От подкатившей тошноты и ужаса он снова провалился в пучину бессознательности.
Первый раз он очнулся, когда его везли на каталке в больницу, кажется, он опять был в Гибралтаре – ни один другой город во всём мире не издавал столько шума. Только здесь над головой летали тучи из миллионов дронов, чьи пропеллеры соревновались с шумом поездов, проезжающих между небоскрёбами на десятках уровней монорельс. Казалось, этот город специально проектировали, чтобы он был как можно более громким.
Второй раз Андрес очнулся на операционном столе, когда врачи вкалывали в его ногу местную анестезию. Он перестал что-либо чувствовать и провалился в сон. Периодически его глаза открывались сами по себе, но он видел перед собой лишь шторку, закрывающую нижнюю часть тела.

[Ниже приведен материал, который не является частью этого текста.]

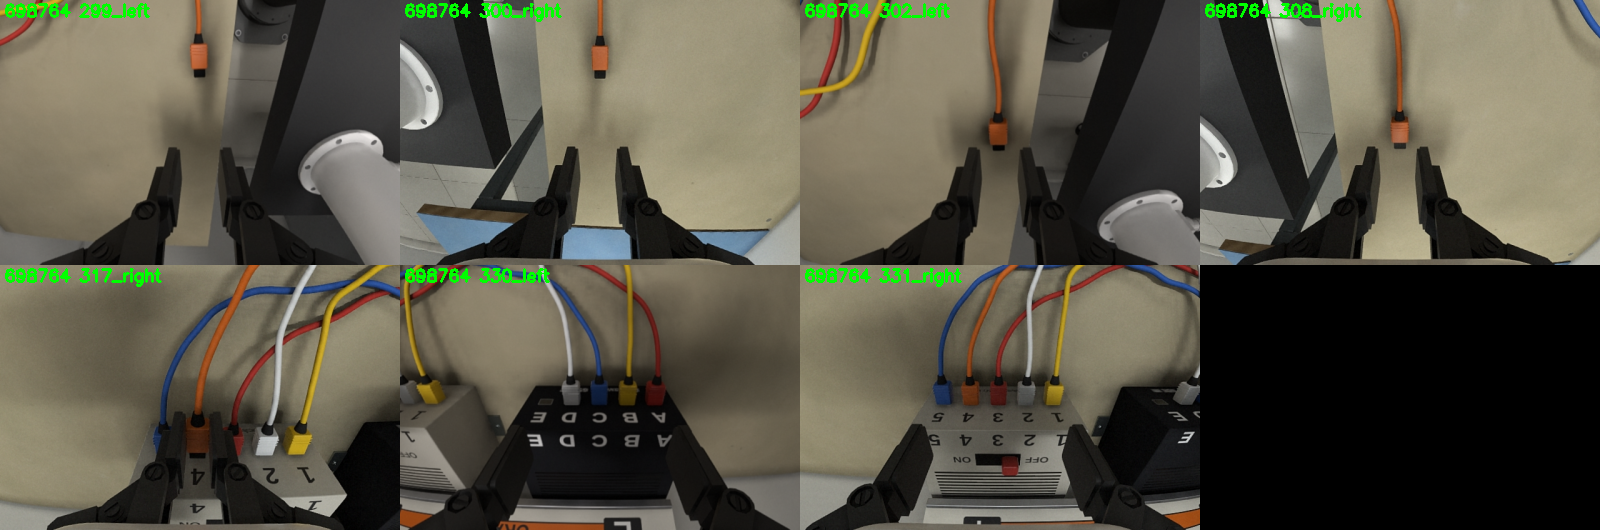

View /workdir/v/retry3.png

В третий раз Андрес очнулся уже в койке: рядом не было никого, кроме его сестры. Они находились в пентхаусе больницы: последний этаж представлял собой просторную палату с выходом на небольшую террасу. С удивлением Андрес наблюдал, как вокруг летают птицы, поют песни. Со всех сторон его окружали небоскрёбы, шумел ветер, лучи солнца ласкали лицо. Жизнь продолжалась.
Лилия спала в кресле у ограждения, сжимая мобильный телефон в правой ладони. Создавалось впечатление, что она вот-вот его выронит.
Что-то изменилось в его теле, он совершенно не чувствовал свою нижнюю часть, словно превратился в привидение и ниже пояса у него хвост из эктоплазмы. Андрес не был уверен, удалили его ногу или нет. В той части кровати, где она должна была находиться, он чувствовал холодок и мурашки, однако, сколько бы он ни силился, так и не смог приподнять одеяло. Лекарства позволяли ему находиться в сознании, однако слабость никуда не делась, и он по-прежнему чувствовал себя больным.
Мозг помнил, как управлять ногой, и посылал команды мышцам, но ответа не поступало. Долгие минуты он пытался узнать, остались ли у него конечности, но так и не понял: одеяло будто специально сложили, чтобы не дать проверить целостность тела.
– Пить, – позвал он тихим, безжизненным голосом. Лилия его не услышала. Она продолжала спать в кресле с невероятно уставшим видом. В который раз Андрес удивился её внешности: она по-прежнему была невероятно красивой, но беззаботность из её образа испарилась. Раньше она не думала ни о чём, что происходило за пределами её жизни, часами могла сидеть в телефоне и волновалась только о том, чтобы первой достать новую коллекцию популярных брендов. Она гналась за образом передовой светской тусовщицы и выбирала себе самых ненормальных ухажёров. Лилия притягивала придурков, словно магнит.
То же можно было сказать и об Андресе. Он упорно создавал себе тело Аполлона, проводя часы напролёт в спортзале, и старался завести как можно больше друзей среди тхари, чтобы все его любили. Ни он, ни его сестра никогда не относились серьёзно к окружающему миру.
С тех пор как Эдуард Келвин, самый богатый человек в мире, усыновил их вместе с тремя другими детьми, жизнь каждого превратилась в сладкий сироп. И лишь после смерти Эдуарда они поняли, какая ответственность давила на него всю жизнь. Ответственность, которая теперь свалилась на них.
– Пить, – позвал Андрес чуть громче, и на этот раз Лилия очнулась. Она посмотрела по сторонам, словно не понимала, где находится. Их взгляды встретились, и он заметил тень удивления, скользнувшую по глазам сестры. Лилия будто не думала, что Андрес сможет проснуться.
– Ты не представляешь, как я скучала, – произнесла Лилия и бросилась обнимать брата. Она снова начала целовать его лицо, заливая его слезами. – Все эти недели я только и думала, чтобы найти тебя. А потом, когда нашла, оказалось, что ты умираешь. Врачи давали лишь пятьдесят процентов на твоё выживание.